Online Program

291638
Telepharmacy brown bag medication management clinics for rural veterans


Monday, November 4, 2013

Richard Lee, MPH, Veterans Rural Health Resource Center - Eastern Region, Department of Veterans Affairs, White River Junction, VT
Penelope Markle, RN, MSN, MEd, Veterans Rural Health Resource Center-Eastern Region, VA Maine Healthcare System, Augusta, ME
Pamela Lee, PhD, Veterans Rural HealthResource Center - Eastern Region, Department of Veterans Affairs, White River Junction, VT
Objective: Medication reconciliation (MR) and patient education (PE) are important elements to quality of care and patient safety. Rural Veterans utilizing both Veterans Health Administration (VHA) and non-VHA providers adds considerable complexity to the task of MR. An innovative project was initiated to reach these at-risk patients via Clinical Video Telehealth (CVT) technology.

Methods: A pilot project began in Fiscal Year (FY) 2012 at three rural VHA Community Based Outpatient Clinics (CBOC) in Maine.
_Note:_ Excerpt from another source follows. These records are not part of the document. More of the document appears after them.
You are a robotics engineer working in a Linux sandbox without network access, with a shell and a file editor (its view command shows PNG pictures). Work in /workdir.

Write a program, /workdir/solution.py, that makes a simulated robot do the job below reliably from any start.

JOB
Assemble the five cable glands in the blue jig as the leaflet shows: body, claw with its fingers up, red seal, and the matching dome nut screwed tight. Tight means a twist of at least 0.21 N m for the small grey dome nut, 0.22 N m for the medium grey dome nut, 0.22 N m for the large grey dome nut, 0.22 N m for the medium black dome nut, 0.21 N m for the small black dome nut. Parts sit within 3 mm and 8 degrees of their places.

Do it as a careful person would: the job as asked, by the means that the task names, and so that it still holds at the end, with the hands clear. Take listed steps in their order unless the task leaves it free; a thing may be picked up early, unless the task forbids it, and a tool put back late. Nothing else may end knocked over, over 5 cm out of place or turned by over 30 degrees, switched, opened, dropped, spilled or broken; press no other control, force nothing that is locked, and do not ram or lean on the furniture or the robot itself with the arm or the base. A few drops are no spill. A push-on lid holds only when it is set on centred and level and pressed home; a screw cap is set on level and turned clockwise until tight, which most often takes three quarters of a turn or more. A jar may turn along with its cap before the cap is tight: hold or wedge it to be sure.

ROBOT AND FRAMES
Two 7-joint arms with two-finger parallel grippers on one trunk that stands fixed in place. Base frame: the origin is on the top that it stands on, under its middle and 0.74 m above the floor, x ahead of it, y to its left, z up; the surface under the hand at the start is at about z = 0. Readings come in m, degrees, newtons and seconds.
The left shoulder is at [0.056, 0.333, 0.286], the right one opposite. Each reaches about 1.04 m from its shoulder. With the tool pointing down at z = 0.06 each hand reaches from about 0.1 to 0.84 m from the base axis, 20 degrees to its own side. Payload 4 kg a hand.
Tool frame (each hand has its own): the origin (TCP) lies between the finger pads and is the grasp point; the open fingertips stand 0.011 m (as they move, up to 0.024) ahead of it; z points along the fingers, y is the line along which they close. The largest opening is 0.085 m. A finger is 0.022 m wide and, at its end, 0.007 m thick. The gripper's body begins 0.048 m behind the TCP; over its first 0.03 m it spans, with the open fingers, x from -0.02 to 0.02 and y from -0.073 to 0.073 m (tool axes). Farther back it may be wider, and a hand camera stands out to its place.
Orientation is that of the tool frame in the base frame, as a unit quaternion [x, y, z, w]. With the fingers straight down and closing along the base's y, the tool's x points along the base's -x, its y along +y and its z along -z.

The project has goals of 1) training pharmacy residents and sixth-year pharmacy students to conduct MR/PE via CVT with rural patients, and 2) address polypharmacy issues with rural Veterans. The project is ongoing for FY13.

Results Feedback from patients has been very positive. Virtually all patients have indicated comfort with CVT format and believe they received good care. Semi-structured interviews were conducted at the end of FY12 with staff. Overall impressions were positive: decreased patient burden (drive-time), patient education, and reduction of medication side effects. Some conflicting opinions were gleaned regarding the perceived benefit to staff (workload burden, role-confusion). Individual clinics were tasked with identifying/recruiting patients for CVT visits. These various methods had mixed results.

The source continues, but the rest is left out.